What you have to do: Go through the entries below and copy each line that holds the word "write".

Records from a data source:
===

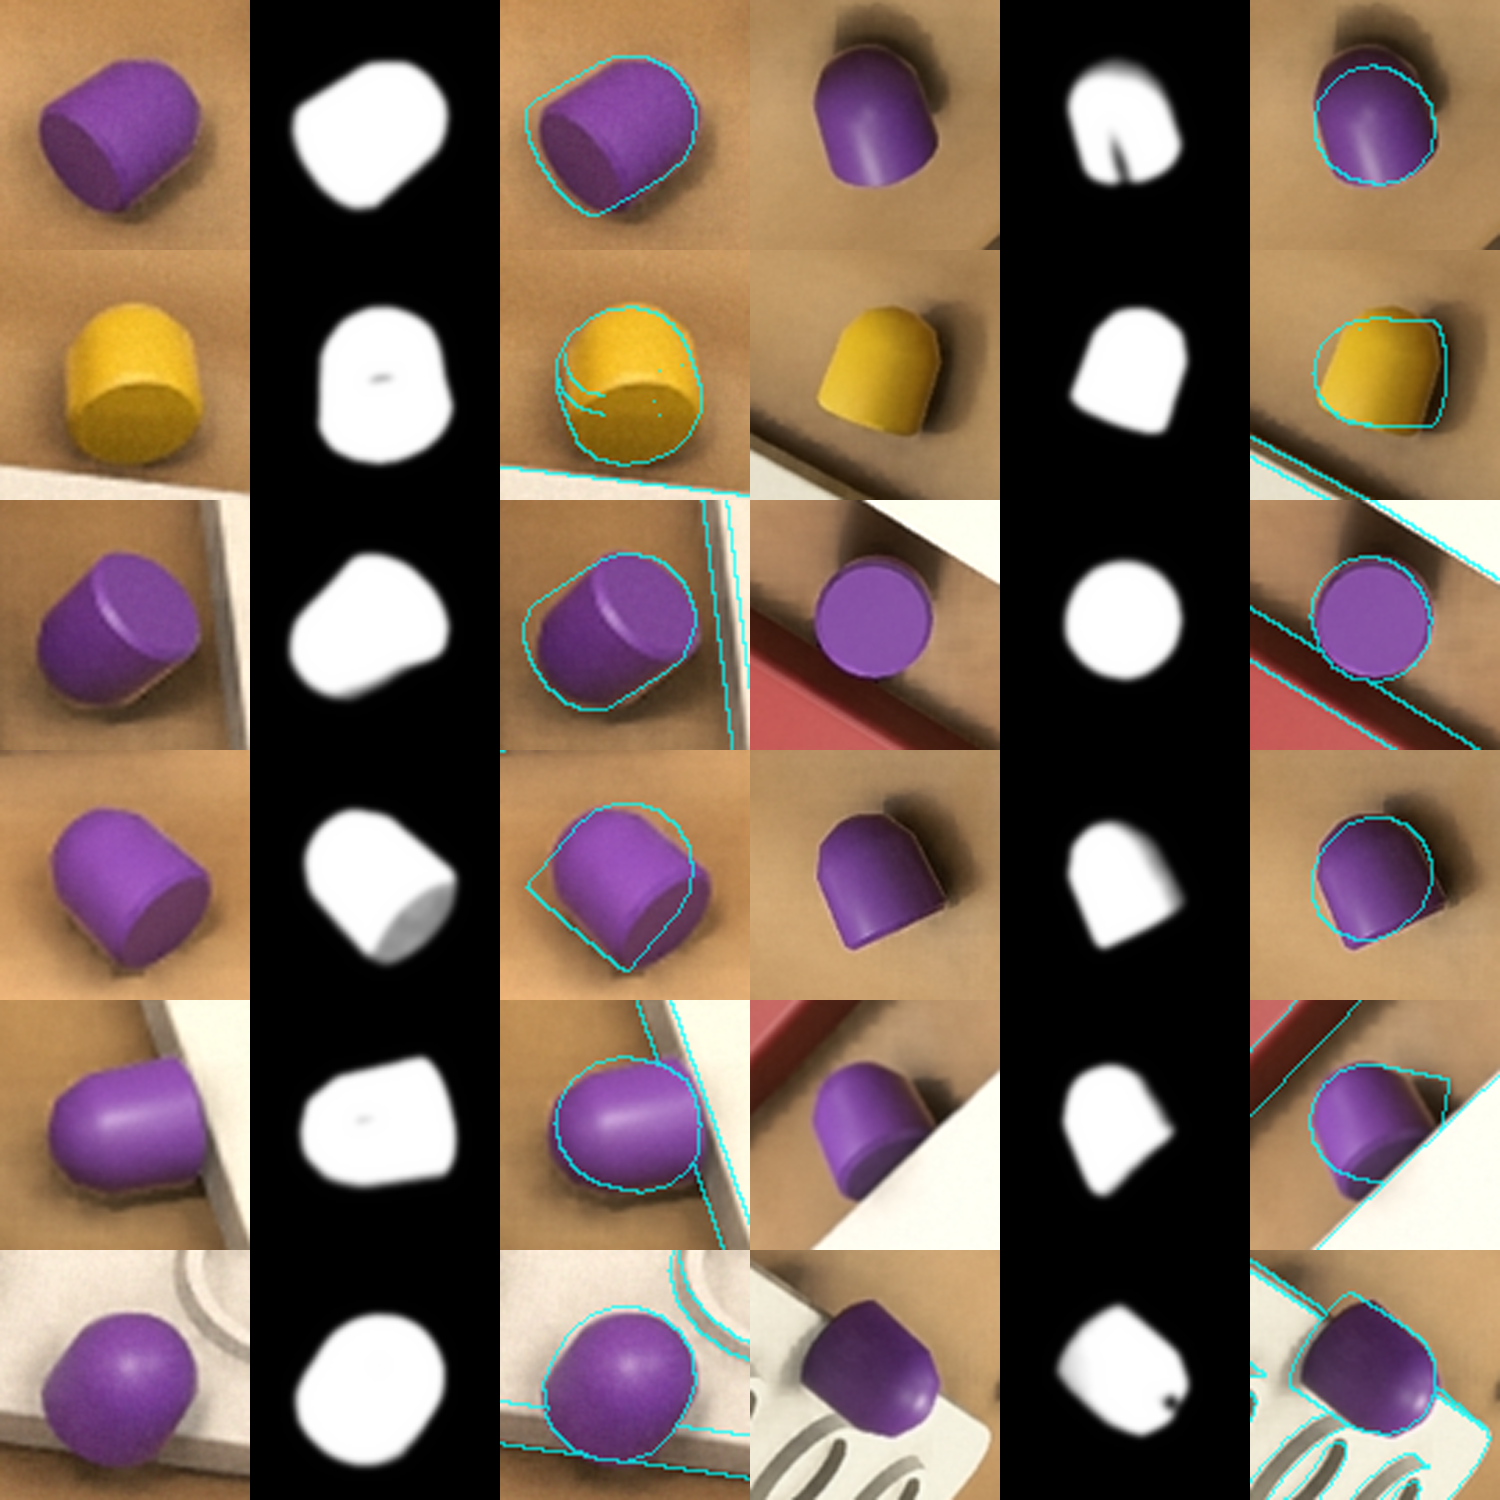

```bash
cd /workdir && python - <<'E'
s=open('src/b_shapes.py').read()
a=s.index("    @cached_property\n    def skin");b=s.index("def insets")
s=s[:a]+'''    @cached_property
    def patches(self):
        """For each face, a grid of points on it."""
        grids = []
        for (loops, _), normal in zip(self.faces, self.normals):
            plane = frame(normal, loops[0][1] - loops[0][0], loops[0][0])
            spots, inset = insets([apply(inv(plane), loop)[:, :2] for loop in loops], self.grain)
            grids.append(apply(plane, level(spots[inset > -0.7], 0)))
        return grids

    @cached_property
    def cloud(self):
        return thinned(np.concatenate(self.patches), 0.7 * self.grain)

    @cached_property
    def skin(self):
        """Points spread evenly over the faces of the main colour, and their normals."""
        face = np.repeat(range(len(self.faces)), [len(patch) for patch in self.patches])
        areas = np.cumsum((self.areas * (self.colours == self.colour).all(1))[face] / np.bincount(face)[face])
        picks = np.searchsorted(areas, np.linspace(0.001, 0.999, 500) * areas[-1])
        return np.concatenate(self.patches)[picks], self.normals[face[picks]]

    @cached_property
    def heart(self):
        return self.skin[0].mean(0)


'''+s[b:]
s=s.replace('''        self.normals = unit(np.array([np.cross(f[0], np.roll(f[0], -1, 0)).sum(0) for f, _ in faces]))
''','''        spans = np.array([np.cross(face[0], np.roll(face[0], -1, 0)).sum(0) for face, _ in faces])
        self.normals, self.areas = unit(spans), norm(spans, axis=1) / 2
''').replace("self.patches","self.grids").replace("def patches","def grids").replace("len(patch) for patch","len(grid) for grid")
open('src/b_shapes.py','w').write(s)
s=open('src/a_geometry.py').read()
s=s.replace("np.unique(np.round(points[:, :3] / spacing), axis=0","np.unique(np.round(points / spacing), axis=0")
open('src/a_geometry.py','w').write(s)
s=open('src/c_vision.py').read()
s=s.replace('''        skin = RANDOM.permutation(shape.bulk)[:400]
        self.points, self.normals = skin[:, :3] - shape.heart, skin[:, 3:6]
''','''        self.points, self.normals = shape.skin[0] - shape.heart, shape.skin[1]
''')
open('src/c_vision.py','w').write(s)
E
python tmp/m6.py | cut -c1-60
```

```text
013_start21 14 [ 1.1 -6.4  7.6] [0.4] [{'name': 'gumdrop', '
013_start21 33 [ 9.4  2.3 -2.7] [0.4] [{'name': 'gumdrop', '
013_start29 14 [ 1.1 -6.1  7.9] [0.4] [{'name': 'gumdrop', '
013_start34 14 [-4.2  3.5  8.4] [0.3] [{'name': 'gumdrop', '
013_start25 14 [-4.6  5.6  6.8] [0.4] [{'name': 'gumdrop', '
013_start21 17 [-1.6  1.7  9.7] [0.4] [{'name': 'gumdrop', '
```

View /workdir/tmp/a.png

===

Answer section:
open('src/b_shapes.py','w').write(s)
open('src/a_geometry.py','w').write(s)
open('src/c_vision.py','w').write(s)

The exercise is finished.